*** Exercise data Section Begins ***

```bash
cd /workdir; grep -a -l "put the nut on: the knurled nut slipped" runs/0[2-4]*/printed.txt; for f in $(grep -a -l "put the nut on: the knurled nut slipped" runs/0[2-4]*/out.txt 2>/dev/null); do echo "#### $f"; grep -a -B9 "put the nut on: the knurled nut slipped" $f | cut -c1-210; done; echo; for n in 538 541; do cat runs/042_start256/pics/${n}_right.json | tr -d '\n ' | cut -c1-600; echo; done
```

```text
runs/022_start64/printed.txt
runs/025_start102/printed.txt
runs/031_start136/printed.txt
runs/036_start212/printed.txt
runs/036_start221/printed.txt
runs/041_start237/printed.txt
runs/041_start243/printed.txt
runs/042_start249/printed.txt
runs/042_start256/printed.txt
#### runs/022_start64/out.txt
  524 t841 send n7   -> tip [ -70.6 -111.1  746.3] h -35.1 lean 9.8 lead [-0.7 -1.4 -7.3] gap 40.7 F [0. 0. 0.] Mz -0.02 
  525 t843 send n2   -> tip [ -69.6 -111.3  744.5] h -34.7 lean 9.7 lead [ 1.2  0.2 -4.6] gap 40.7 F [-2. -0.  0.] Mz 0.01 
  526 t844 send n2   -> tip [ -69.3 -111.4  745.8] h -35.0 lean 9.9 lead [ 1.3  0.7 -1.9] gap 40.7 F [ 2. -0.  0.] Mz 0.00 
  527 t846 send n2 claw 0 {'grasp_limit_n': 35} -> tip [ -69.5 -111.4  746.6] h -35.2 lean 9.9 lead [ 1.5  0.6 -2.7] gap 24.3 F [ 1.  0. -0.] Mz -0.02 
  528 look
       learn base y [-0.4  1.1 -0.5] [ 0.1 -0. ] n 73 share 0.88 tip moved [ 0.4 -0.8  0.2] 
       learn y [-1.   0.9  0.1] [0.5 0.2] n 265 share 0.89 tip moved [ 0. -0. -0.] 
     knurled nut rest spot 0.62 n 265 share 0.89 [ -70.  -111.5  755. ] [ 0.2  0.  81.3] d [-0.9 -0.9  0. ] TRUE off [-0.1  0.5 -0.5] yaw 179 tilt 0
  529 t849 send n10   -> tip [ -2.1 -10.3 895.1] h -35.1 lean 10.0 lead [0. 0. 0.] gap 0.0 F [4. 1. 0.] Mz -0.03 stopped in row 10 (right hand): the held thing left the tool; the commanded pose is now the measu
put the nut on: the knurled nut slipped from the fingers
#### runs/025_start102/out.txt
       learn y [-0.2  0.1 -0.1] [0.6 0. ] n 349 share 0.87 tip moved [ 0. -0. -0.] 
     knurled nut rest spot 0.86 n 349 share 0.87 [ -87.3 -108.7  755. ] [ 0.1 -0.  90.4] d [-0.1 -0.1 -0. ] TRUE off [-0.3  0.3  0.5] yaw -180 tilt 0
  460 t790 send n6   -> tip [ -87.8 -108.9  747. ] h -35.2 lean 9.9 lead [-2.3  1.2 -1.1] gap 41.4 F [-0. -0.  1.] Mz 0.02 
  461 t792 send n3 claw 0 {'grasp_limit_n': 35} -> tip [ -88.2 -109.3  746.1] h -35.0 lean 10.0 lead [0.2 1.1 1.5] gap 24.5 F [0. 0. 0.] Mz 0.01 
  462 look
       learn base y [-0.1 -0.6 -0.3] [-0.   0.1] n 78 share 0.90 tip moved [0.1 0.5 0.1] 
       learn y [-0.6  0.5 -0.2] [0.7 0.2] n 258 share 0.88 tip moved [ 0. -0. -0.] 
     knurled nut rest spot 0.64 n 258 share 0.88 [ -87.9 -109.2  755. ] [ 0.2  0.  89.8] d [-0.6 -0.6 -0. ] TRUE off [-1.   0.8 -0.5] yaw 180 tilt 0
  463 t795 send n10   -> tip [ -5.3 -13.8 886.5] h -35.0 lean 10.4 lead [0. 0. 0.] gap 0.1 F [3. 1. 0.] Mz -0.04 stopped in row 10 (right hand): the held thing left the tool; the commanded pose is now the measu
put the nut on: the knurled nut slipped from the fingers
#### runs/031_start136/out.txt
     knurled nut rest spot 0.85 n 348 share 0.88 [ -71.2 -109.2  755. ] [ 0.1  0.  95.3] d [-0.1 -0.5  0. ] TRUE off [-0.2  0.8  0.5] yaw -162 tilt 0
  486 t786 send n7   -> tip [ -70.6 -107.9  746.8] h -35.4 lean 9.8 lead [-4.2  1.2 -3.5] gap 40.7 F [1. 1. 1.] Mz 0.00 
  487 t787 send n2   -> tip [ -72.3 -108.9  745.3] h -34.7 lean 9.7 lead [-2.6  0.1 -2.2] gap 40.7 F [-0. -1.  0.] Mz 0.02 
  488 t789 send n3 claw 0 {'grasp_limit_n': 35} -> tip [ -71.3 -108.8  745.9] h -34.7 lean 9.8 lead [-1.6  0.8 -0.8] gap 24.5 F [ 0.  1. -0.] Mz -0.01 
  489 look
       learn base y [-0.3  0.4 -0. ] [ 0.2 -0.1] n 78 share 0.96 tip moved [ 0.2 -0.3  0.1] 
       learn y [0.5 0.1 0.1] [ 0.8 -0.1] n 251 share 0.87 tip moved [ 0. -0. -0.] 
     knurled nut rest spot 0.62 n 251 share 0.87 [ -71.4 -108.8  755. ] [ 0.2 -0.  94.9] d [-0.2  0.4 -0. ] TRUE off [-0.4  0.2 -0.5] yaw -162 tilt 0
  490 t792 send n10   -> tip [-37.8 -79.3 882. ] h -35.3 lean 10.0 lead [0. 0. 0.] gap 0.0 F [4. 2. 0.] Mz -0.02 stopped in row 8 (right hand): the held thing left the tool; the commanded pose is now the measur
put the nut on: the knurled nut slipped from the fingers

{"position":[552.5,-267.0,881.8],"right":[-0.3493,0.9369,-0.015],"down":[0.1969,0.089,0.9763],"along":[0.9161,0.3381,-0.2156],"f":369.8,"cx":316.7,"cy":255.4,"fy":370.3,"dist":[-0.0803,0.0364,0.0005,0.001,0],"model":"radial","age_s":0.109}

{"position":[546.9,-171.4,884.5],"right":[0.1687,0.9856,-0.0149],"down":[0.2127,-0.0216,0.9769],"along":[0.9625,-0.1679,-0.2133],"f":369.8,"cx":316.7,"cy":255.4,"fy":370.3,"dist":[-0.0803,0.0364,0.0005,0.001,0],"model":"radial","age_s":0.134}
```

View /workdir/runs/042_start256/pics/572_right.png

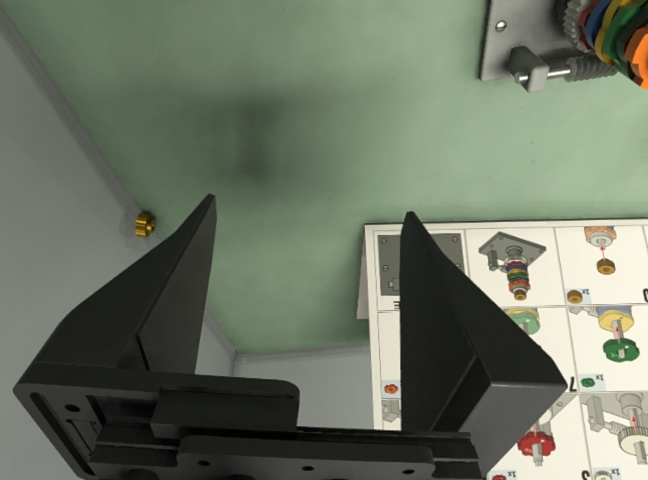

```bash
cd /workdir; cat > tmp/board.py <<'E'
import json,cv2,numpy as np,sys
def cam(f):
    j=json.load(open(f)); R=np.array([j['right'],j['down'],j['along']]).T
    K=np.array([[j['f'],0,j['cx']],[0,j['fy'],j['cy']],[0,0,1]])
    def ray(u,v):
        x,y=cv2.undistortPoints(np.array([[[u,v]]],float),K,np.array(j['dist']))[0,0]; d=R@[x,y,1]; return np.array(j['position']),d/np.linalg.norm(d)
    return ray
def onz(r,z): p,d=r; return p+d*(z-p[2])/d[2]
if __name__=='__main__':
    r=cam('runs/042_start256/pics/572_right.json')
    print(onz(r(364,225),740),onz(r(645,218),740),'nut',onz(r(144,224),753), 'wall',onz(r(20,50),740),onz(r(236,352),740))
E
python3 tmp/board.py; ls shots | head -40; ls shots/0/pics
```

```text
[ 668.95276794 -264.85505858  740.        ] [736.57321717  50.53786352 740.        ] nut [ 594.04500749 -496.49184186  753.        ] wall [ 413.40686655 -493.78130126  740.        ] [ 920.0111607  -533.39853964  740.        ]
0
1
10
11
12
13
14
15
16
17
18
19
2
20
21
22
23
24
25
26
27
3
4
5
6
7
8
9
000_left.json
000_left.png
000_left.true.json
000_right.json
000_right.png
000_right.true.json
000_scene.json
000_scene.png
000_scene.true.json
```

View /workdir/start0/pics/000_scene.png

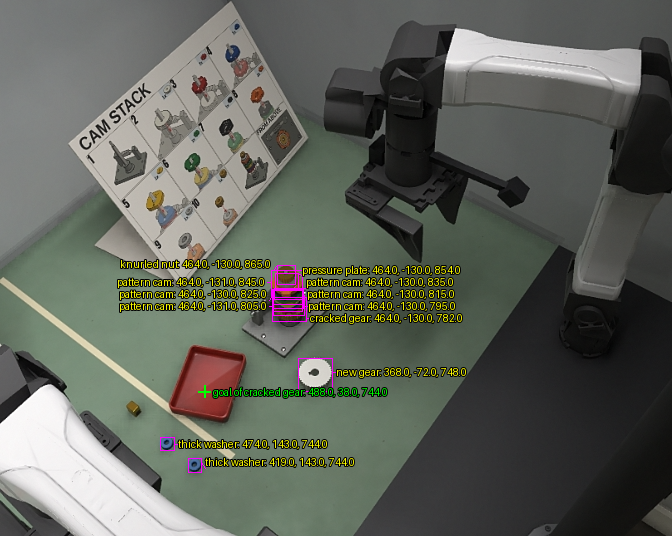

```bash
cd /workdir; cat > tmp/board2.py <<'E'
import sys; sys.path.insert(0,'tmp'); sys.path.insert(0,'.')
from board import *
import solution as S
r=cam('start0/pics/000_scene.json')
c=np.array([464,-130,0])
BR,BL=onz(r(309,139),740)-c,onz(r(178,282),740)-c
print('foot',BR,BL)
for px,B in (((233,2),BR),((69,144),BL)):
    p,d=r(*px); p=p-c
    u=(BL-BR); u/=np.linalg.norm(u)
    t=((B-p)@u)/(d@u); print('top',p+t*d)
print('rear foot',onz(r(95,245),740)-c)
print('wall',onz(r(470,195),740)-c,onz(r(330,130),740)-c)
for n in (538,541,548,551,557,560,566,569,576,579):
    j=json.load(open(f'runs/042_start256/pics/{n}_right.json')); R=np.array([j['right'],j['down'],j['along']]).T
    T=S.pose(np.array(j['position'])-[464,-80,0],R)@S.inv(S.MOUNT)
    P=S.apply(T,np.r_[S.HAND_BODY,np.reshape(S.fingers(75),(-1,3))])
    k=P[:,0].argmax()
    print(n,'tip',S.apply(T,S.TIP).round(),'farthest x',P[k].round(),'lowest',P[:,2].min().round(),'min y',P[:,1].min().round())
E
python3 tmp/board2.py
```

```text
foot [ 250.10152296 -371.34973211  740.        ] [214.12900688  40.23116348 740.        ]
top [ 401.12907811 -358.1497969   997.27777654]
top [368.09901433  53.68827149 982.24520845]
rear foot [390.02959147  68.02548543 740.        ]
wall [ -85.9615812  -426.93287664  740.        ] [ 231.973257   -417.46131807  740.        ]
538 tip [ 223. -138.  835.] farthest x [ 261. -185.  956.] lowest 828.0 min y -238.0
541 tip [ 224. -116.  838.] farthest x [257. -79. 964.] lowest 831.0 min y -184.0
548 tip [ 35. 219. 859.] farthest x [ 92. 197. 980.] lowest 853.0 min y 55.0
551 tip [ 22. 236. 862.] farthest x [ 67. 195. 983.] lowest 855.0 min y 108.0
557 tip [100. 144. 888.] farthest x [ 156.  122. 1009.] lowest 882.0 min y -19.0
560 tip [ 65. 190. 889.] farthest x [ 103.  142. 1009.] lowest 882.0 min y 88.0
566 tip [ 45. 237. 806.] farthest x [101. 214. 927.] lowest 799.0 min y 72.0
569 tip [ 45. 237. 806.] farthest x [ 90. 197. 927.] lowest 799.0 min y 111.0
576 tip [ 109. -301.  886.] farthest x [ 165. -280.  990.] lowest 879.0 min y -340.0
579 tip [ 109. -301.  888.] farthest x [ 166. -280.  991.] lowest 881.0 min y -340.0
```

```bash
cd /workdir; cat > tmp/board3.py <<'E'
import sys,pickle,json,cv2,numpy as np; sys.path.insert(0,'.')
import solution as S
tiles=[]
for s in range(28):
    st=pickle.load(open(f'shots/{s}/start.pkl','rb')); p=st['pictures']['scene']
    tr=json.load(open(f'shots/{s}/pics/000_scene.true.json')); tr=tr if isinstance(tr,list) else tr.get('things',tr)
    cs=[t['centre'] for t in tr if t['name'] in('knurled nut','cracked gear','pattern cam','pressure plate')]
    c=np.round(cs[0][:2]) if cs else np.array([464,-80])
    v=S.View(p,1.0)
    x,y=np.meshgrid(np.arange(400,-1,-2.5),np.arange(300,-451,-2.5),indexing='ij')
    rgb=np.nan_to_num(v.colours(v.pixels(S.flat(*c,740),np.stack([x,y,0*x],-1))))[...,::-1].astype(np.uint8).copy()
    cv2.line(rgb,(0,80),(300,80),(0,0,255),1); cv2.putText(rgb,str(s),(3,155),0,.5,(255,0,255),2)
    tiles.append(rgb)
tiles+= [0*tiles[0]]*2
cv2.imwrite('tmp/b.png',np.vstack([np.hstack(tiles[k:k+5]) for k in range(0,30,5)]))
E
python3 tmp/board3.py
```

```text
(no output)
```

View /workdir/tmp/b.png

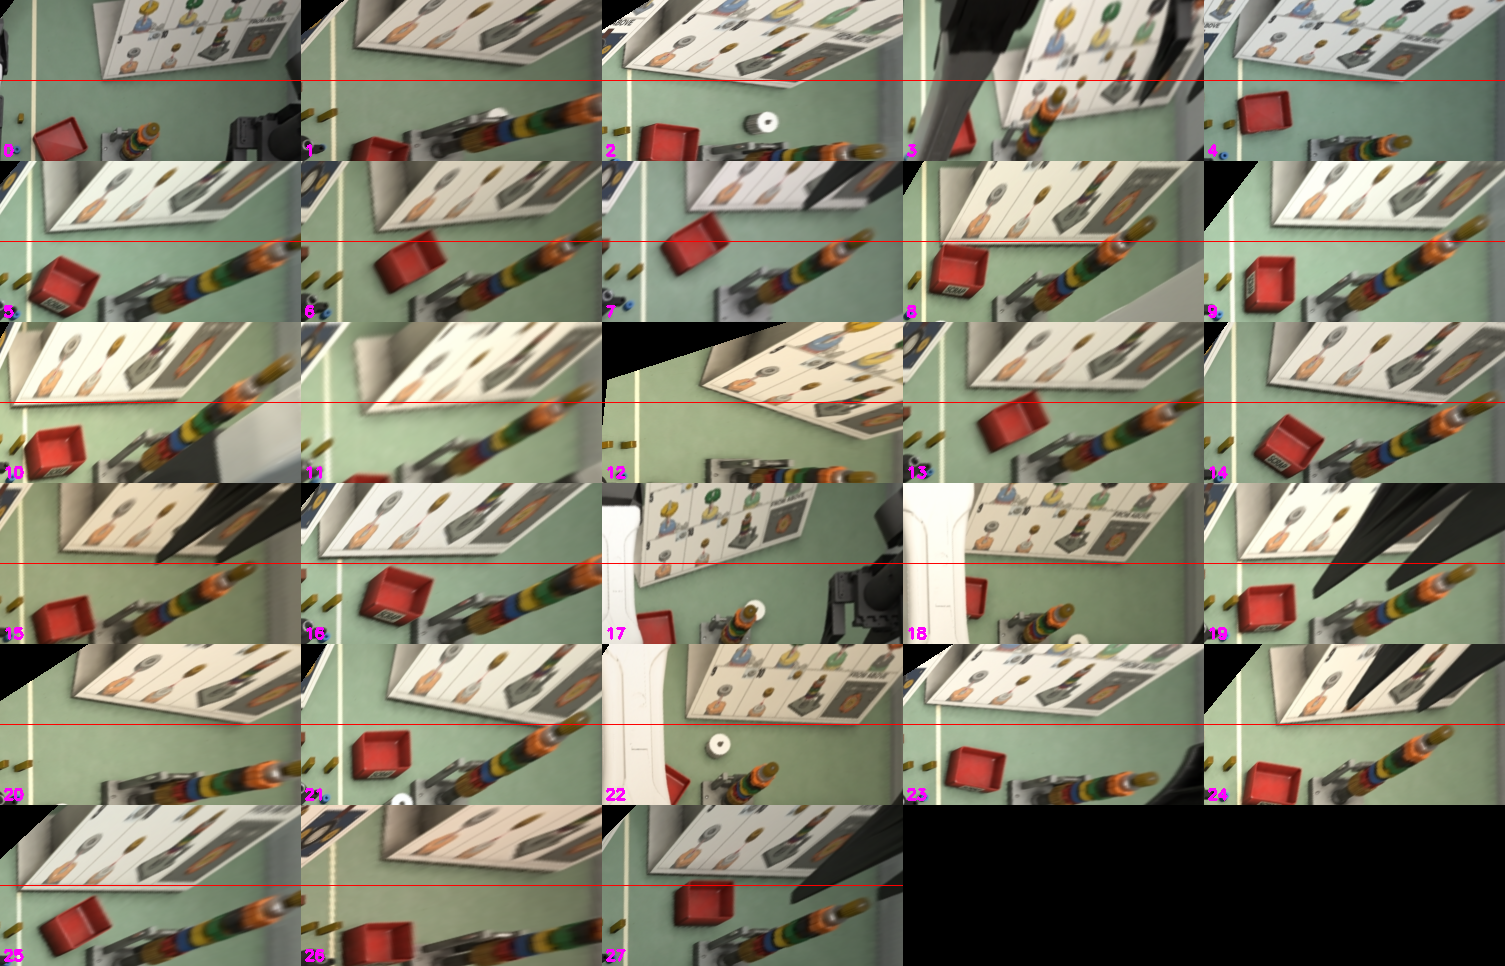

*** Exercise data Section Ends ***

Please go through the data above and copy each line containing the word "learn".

       learn base y [-0.4  1.1 -0.5] [ 0.1 -0. ] n 73 share 0.88 tip moved [ 0.4 -0.8  0.2] 
       learn y [-1.   0.9  0.1] [0.5 0.2] n 265 share 0.89 tip moved [ 0. -0. -0.] 
       learn y [-0.2  0.1 -0.1] [0.6 0. ] n 349 share 0.87 tip moved [ 0. -0. -0.] 
       learn base y [-0.1 -0.6 -0.3] [-0.   0.1] n 78 share 0.90 tip moved [0.1 0.5 0.1] 
       learn y [-0.6  0.5 -0.2] [0.7 0.2] n 258 share 0.88 tip moved [ 0. -0. -0.] 
       learn base y [-0.3  0.4 -0. ] [ 0.2 -0.1] n 78 share 0.96 tip moved [ 0.2 -0.3  0.1] 
       learn y [0.5 0.1 0.1] [ 0.8 -0.1] n 251 share 0.87 tip moved [ 0. -0. -0.] 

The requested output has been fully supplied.